In-ear headphones are installed in the external auditory canal 1 (Fig. 3). The front part 8 of the housing 6 is located in the area of the Second Turn of the external auditory canal 1 and, thanks to the flexibility and plasticity of the front part 8 of the housing and the flexibility of the acoustic channels 11 and wires 13, takes the shape of the acoustic channel of a specific user. The teardrop-shaped and plastic shape of the front part 8 of the housing (Fig. 5) not only helps to ensure increased comfort for installing headphones, but also, with the help of a flexible sealing nozzle 10, helps ensure sufficiently stable acoustic isolation of the sound volume in front of the eardrum 4, as well as correct in relation to it, the orientation of the front part of the earphone body 8.

This design of headphones ensures the deepest possible “fit” in the external auditory canal, while electroacoustic transducers sound the minimum volume of air in front of the eardrum 4.

INDUSTRIAL APPLICABILITY

This headphone design provides, on the one hand, high listening quality, volume, clarity and richness of sound, and on the other hand, increased physical comfort of use.

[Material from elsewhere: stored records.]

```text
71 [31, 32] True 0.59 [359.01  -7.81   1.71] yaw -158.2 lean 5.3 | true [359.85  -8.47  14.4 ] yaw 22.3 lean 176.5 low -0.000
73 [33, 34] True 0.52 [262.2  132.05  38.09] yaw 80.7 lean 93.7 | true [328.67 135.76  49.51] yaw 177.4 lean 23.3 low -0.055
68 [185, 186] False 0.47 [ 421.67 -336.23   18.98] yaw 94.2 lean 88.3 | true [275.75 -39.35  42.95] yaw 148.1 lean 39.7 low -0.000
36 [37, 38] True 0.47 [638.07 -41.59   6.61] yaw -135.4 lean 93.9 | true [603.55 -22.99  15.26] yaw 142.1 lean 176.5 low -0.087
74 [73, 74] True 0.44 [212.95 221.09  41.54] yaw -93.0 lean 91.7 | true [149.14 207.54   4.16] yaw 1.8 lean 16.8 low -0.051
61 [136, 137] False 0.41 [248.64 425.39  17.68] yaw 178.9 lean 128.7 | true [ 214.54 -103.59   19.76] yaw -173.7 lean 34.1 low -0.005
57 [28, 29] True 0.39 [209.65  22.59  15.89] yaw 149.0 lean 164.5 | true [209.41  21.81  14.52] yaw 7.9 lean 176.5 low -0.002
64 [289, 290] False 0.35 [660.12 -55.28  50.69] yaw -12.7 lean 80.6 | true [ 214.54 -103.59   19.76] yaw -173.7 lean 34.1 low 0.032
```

In-ear headphones can be produced industrially.

Claims (5)

1. An in-ear earphone containing a housing, including an outer part and a part that is installed when the earphone is used by the user inside the external auditory canal up to its second turn; electroacoustic transducers are located in the housing and a part of the housing installed inside the ear canal is made with the ability to repeat the internal shape of the auditory canal passage when installing it in the ear canal of a particular user, while the electroacoustic transducers installed in this part of the housing are placed with the possibility of shifting relative to the housing when it is bent, and the wires leading to them are made flexible, in addition, a part of the housing is installed inside the external auditory canal , in its front part is equipped with a flexible sealing nozzle, while the electroacoustic transducers are equipped with acoustic channels, the outputs of which are located in the front part of the housing, installed inside the ear canal, and the acoustic channels are made flexible. 2. An in-ear earphone according to claim 1, characterized in that the part of the housing installed inside the ear canal, with the ability to repeat the internal shape of the ear canal when installed in the ear canal of a particular user, is made of flexible, plastic material. 3. In-ear earphone according to claim 2, characterized in that the part of the housing installed inside the ear canal is made of heat-shrinkable material. 4. In-ear earphone according to claim 1, characterized in that the electroacoustic transducers in the part of the body installed inside the ear canal are placed in flexible and plastic inserts. 5. In-ear earphone according to claim 1, characterized in that the part of the housing installed inside the ear canal is configured to perform the function of an audio channel.